We could, reduce ourselves content to "save" the earth and exist here in perpetuity, but I don't really see that happening. There will always be those that dream and strive, if humans still exist in 10,000 years they will be spacefaring.

[–] theneverfox@pawb.social 4 points 6 months ago

In our current economic system? Absolutely, declining population is a huge problem.

As far as physics? The world doesn't care about imaginary human numbers. Production continues to soar through the roof

We made all of this up. At any point, we could say "hey, this is a dumb game that's making people suffer, let's figure out something else"

Japan's population has been in decline since about 2005 and they haven't exploded in a fireball yet.

I think neo nataliam started as a very extreme view. I didn't think it was quite as sarcastic as A Modest Proposal, but it has the same vibe to me.
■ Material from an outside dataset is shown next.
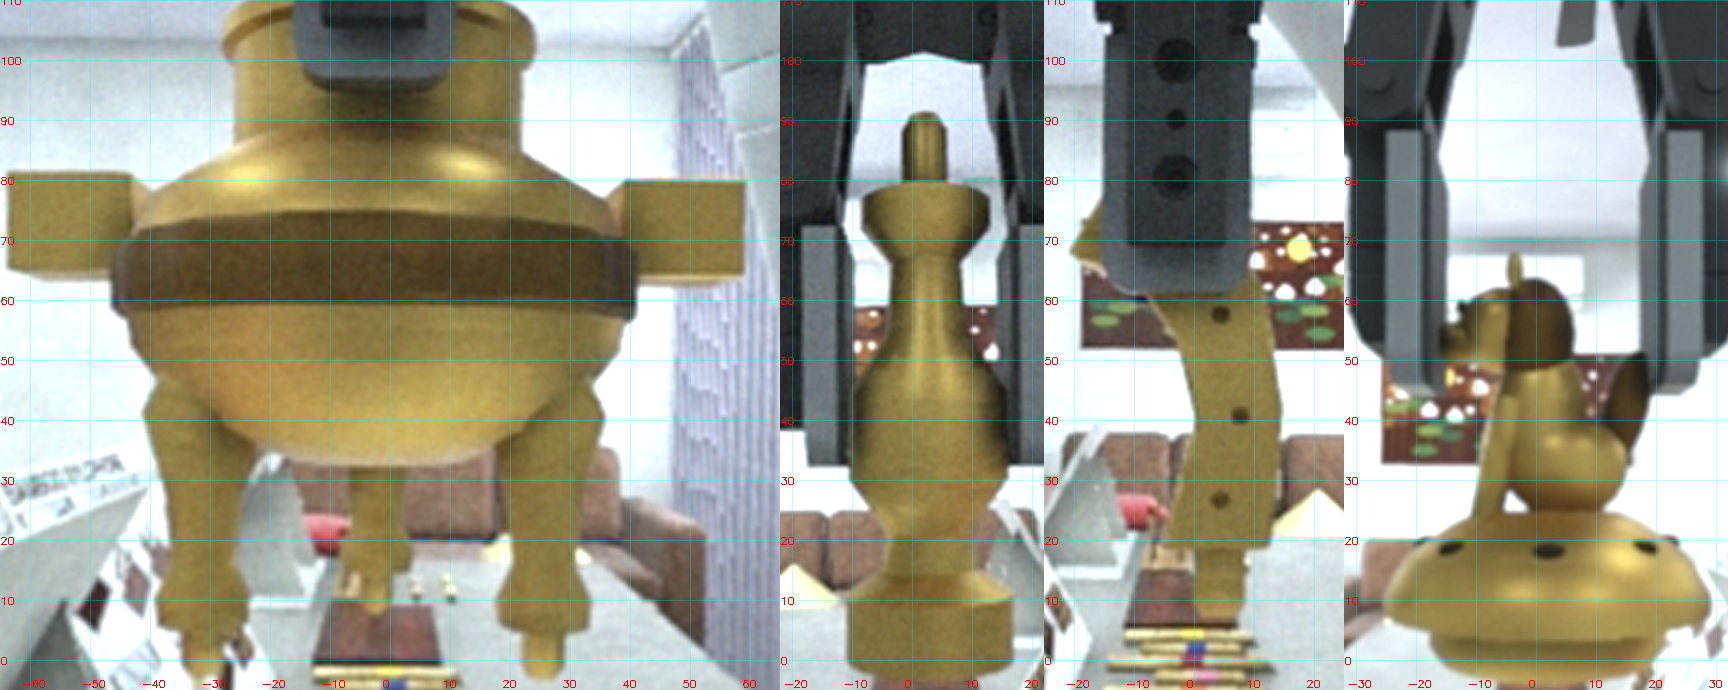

I'd be suspicious of anyone talking it seriously at face value. Maybe they aren't being malicious, but they're at least unsophisticated.

[–] HurlingDurling@lemmy.world 2 points 6 months ago
[–] LoveSausage@lemmy.ml 2 points 6 months ago* (last edited 6 months ago)

Not that I am a huge fan of him in general but you should watch this. Also there is no debt that's not imaginary. https://www.youtube.com/watch?v=fTznEIZRkLg&t=28 It is not strange that relatively rich people have fewer child than poor people. Rich people don't need a buffer for kids dying and being providers at your old age. The answer to population growth is obvious and anyone arguin anything else is speaking in their own interest. Equality in lifestandard, money and life.

[–] shinigamiookamiryuu@lemm.ee 1 points 6 months ago

To my current understanding (especially of whatever economy we speak of), that depends on if there's hyperinflation (have less children?), hypershrinkflation or whatever it's called (pump out those wee babs?), or hyperstagflation (akin to the first thing?). In a world where the ratio between people and money is equal to having less, I never understood why there is no "human standard/factor" in the "gold standard" sense, though then again these are the same people who insist on unchecked social incentive.